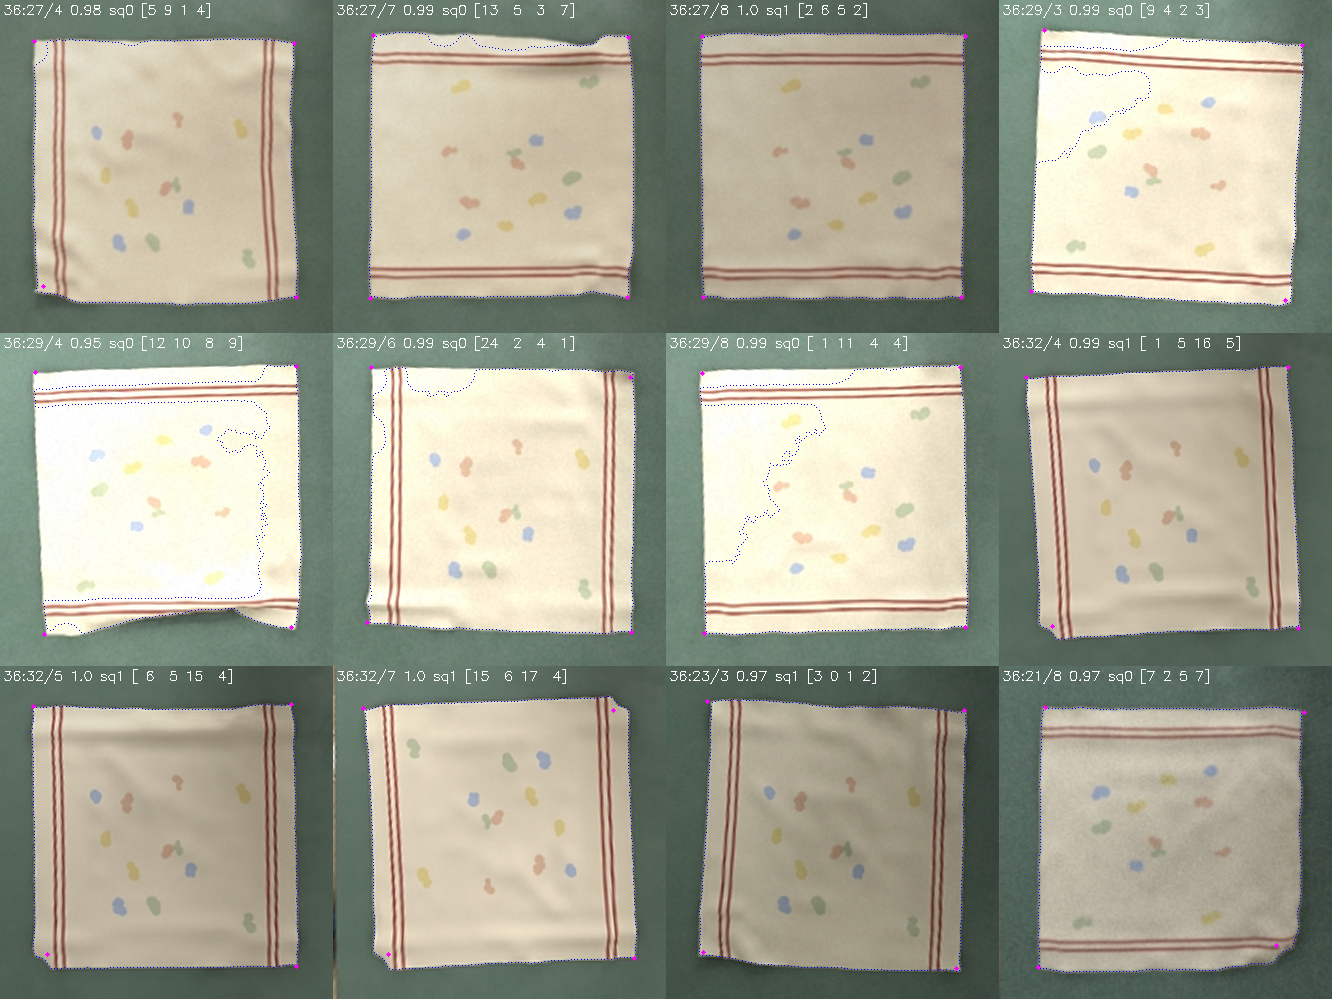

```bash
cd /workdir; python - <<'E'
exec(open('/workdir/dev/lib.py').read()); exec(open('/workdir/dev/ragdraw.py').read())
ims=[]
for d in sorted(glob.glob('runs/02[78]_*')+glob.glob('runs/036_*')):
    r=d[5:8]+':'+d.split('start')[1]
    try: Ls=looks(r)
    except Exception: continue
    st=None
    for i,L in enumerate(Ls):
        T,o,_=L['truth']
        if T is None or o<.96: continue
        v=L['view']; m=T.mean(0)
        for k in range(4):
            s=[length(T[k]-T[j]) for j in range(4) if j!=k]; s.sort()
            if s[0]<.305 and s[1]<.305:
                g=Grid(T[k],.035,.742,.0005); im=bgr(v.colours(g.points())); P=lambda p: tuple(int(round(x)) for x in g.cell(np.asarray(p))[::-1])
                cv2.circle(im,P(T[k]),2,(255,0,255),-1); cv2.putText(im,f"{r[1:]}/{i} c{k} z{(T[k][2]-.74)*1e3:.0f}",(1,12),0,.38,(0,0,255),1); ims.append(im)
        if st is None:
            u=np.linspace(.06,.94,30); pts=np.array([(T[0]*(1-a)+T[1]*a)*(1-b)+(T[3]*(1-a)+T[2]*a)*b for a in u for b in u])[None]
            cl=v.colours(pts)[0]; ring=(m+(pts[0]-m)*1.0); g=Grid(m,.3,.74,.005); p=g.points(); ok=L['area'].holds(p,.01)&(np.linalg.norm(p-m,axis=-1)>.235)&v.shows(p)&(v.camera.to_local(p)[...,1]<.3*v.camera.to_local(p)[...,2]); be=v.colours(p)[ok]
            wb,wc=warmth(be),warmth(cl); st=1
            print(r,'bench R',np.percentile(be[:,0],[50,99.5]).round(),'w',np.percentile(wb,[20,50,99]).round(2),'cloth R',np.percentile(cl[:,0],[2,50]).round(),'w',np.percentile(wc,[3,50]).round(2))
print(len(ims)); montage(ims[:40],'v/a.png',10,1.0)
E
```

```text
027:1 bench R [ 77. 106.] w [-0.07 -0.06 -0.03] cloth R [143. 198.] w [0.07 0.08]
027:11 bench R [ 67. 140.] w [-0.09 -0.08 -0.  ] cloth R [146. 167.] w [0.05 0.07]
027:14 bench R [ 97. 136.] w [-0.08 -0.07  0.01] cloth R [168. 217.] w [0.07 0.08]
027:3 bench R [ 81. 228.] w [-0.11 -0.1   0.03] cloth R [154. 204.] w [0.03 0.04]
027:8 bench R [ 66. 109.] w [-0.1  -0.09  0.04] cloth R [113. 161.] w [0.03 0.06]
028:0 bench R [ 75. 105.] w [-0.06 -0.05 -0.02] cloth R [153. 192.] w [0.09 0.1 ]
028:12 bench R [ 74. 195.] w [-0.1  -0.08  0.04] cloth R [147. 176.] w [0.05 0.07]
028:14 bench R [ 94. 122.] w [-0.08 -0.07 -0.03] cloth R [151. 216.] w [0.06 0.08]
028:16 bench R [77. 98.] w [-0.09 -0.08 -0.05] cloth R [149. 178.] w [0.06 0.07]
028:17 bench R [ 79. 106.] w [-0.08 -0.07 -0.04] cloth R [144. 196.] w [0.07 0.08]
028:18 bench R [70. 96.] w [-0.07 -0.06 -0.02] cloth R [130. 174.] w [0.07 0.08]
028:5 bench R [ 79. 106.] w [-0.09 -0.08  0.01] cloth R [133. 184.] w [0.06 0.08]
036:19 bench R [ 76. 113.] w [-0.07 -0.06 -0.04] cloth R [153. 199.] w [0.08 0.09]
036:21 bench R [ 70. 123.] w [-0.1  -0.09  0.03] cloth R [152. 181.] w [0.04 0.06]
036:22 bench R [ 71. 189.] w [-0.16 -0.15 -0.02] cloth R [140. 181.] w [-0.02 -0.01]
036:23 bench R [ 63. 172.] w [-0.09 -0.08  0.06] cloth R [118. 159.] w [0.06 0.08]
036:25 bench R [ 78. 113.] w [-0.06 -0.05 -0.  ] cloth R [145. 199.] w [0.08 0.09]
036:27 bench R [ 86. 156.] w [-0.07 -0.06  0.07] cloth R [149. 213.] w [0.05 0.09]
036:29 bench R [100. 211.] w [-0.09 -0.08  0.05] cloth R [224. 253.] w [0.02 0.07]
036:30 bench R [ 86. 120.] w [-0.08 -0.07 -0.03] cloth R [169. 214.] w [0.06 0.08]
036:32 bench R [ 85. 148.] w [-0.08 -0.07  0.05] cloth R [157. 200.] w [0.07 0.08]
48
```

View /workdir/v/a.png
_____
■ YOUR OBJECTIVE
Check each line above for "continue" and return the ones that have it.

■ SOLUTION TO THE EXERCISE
    except Exception: continue
        if T is None or o<.96: continue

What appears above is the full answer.